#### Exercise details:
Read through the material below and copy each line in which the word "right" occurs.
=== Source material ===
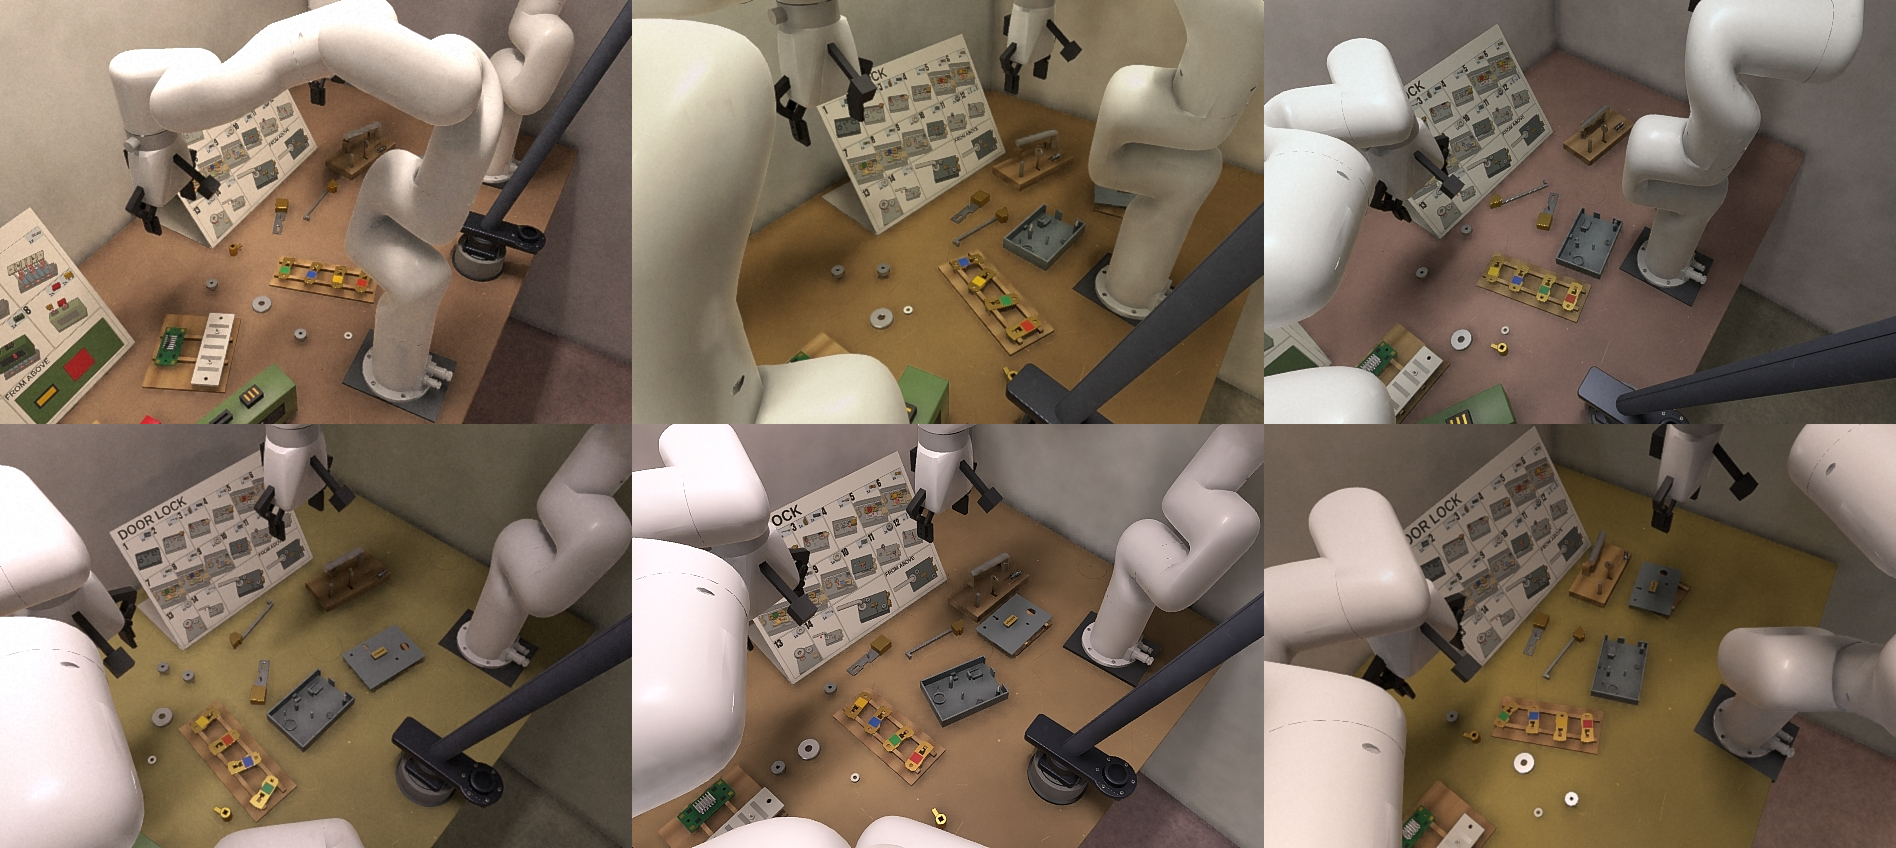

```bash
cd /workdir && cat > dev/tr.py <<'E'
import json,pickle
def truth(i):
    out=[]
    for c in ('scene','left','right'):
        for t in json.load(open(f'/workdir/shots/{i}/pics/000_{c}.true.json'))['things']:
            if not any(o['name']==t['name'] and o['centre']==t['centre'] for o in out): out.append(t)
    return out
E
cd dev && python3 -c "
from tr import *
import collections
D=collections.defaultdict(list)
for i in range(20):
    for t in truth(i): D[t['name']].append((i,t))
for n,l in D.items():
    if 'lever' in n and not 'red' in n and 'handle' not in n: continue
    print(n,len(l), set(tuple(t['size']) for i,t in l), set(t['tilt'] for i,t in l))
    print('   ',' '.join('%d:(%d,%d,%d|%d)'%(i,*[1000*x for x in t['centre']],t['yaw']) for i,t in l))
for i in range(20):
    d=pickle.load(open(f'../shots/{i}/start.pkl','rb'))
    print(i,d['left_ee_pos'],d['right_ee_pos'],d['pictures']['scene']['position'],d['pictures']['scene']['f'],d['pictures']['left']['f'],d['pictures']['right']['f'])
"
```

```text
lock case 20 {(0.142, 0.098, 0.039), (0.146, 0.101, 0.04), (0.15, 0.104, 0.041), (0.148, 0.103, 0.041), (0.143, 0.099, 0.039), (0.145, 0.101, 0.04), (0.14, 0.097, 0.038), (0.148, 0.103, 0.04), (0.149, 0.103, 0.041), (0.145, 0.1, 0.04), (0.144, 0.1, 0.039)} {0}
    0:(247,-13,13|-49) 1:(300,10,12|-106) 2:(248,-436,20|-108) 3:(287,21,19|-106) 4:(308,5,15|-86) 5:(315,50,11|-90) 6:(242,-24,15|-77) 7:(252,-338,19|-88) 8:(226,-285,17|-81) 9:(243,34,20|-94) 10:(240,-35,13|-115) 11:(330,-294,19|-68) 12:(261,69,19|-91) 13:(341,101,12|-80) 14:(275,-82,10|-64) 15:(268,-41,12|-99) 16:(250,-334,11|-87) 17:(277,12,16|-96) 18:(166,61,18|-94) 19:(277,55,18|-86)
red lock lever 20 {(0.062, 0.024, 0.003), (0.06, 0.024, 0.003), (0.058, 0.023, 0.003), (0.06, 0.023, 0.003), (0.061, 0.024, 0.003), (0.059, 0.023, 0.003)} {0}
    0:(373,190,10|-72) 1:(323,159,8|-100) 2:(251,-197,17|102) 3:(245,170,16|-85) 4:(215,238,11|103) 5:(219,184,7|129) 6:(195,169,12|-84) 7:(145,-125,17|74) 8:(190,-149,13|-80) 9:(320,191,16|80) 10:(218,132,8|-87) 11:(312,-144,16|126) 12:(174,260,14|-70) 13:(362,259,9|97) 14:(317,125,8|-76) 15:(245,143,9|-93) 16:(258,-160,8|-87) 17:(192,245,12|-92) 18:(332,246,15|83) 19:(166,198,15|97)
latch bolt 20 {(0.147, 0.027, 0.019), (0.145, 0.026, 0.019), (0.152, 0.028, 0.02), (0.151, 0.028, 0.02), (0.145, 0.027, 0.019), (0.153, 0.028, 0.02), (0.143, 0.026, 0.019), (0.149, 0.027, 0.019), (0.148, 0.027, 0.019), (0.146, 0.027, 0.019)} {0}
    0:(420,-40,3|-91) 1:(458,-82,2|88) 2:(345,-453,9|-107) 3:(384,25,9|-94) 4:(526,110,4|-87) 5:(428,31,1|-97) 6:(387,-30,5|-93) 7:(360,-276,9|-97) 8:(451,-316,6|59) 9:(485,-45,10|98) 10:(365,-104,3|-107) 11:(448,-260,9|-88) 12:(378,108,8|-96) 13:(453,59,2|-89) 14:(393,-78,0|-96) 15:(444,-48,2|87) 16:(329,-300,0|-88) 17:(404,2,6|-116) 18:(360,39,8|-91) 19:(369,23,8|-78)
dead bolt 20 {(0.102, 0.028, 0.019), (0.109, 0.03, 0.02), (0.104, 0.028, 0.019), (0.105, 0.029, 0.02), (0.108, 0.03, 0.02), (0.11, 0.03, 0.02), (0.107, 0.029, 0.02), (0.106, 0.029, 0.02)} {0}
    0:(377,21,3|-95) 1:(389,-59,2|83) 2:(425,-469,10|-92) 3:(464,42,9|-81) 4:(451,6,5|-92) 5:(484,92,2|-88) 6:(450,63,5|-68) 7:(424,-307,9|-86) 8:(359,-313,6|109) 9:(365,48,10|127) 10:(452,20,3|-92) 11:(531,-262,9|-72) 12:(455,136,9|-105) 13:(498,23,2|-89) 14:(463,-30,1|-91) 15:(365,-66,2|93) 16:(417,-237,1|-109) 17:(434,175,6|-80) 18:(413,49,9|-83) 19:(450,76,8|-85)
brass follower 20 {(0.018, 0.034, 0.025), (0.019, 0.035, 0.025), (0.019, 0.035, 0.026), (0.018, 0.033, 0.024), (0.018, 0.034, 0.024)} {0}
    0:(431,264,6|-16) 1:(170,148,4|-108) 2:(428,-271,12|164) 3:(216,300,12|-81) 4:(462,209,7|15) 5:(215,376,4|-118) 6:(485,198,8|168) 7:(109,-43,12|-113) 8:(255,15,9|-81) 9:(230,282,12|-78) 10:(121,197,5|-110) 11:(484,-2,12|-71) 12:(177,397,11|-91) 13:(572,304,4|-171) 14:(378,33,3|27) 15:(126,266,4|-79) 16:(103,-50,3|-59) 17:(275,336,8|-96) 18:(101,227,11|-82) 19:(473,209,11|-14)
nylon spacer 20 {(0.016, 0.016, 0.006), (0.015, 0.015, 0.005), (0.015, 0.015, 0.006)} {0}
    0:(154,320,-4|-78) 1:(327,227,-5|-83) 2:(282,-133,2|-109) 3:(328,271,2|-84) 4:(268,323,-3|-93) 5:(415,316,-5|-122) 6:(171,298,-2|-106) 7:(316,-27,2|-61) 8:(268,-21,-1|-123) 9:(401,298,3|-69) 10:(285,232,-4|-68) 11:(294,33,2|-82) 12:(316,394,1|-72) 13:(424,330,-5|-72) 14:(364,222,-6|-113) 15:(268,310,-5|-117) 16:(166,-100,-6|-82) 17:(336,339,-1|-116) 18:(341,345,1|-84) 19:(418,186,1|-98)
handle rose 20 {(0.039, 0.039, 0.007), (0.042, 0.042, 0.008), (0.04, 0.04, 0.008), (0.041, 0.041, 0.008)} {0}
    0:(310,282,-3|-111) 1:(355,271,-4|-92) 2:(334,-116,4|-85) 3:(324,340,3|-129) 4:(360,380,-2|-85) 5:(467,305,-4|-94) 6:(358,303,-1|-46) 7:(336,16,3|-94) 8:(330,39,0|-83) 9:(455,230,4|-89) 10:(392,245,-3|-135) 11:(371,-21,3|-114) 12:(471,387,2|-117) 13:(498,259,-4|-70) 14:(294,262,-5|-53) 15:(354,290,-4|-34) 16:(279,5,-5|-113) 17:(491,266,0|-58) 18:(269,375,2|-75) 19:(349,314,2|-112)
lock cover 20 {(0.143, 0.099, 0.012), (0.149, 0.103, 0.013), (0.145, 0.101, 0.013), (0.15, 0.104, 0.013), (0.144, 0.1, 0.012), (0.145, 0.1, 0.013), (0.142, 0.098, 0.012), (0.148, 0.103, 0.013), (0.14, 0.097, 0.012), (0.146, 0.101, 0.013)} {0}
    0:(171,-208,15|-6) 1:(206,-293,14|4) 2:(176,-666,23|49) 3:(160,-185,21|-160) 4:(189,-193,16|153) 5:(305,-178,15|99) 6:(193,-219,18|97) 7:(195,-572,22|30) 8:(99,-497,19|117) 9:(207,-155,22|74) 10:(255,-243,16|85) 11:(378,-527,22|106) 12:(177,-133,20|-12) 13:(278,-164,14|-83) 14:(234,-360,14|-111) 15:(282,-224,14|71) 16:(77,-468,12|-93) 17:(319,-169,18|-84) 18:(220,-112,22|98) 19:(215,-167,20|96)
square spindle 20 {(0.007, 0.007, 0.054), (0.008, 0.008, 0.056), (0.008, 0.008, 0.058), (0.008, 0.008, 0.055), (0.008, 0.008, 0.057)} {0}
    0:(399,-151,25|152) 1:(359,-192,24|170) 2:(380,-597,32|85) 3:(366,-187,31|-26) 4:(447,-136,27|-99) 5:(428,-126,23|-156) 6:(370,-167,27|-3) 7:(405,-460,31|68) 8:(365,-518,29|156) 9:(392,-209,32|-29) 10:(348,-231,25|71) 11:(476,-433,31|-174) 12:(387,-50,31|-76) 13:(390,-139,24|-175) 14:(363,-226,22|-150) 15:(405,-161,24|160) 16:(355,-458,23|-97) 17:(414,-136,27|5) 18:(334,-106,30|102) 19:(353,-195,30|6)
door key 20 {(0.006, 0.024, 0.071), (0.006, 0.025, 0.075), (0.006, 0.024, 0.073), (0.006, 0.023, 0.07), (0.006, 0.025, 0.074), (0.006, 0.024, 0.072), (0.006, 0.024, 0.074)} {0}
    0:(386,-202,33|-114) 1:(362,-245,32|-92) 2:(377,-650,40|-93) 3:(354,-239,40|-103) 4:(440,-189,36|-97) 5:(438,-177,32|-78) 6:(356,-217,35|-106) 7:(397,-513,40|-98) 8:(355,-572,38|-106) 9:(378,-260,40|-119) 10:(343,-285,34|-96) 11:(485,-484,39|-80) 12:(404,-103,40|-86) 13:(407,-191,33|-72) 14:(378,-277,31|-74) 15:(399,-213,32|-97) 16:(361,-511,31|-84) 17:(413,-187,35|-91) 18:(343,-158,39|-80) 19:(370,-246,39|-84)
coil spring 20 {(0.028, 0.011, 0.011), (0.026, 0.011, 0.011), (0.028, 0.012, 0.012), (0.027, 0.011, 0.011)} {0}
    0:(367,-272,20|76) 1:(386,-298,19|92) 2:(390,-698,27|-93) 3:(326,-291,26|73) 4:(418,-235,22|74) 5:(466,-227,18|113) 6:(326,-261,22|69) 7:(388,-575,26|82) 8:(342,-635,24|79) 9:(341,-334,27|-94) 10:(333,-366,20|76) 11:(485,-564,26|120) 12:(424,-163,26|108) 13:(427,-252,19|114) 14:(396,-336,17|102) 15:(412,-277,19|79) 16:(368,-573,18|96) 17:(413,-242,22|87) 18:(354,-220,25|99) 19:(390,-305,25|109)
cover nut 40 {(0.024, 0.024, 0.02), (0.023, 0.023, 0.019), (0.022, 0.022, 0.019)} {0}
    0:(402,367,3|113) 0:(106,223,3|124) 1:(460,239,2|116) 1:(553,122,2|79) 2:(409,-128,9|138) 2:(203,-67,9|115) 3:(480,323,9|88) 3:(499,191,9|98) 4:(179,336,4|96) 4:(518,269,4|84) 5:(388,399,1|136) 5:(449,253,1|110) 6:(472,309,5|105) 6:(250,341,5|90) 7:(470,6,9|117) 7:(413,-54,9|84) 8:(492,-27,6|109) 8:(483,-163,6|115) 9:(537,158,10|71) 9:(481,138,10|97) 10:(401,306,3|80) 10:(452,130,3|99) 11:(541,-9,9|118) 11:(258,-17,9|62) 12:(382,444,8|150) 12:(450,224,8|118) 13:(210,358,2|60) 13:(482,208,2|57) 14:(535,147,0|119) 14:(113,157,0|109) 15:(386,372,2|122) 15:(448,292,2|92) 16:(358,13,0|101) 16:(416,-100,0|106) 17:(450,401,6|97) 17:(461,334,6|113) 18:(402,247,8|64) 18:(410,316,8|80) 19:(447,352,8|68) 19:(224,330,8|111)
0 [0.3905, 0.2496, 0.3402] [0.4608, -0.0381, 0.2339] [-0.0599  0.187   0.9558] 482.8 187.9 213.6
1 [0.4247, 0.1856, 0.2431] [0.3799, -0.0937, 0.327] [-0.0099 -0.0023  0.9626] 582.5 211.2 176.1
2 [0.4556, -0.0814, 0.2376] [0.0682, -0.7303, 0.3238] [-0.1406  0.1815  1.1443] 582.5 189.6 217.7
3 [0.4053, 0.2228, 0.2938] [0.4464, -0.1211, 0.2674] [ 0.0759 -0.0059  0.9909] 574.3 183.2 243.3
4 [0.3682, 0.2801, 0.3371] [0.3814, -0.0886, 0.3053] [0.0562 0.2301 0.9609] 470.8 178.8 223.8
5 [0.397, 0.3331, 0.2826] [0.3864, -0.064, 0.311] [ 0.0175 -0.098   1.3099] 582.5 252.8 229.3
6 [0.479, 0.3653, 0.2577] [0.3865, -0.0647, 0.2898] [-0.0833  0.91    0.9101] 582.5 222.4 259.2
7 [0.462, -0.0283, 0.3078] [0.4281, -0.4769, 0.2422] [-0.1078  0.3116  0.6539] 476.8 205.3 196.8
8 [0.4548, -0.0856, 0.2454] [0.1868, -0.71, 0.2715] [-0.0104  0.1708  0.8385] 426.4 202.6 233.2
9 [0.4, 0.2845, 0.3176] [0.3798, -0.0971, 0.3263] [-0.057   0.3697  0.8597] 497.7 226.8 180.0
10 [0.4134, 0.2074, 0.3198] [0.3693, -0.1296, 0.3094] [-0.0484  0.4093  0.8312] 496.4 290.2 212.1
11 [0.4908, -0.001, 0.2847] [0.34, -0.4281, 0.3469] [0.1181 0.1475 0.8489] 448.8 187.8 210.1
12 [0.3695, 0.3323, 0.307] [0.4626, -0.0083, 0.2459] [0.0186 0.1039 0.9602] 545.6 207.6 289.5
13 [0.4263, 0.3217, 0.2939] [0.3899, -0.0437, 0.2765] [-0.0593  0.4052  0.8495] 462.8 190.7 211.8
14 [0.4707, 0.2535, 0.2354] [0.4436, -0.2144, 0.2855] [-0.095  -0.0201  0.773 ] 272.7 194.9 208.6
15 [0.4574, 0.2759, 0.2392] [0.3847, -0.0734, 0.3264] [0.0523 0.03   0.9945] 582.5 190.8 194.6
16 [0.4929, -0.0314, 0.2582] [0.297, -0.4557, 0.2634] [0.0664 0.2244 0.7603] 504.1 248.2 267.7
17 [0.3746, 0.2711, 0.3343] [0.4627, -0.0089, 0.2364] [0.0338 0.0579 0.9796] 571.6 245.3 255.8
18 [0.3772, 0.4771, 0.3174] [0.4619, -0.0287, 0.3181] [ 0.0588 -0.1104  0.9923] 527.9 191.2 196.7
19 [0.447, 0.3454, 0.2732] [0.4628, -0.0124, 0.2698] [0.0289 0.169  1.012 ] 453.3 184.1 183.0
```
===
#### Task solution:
    for c in ('scene','left','right'):
    print(i,d['left_ee_pos'],d['right_ee_pos'],d['pictures']['scene']['position'],d['pictures']['scene']['f'],d['pictures']['left']['f'],d['pictures']['right']['f'])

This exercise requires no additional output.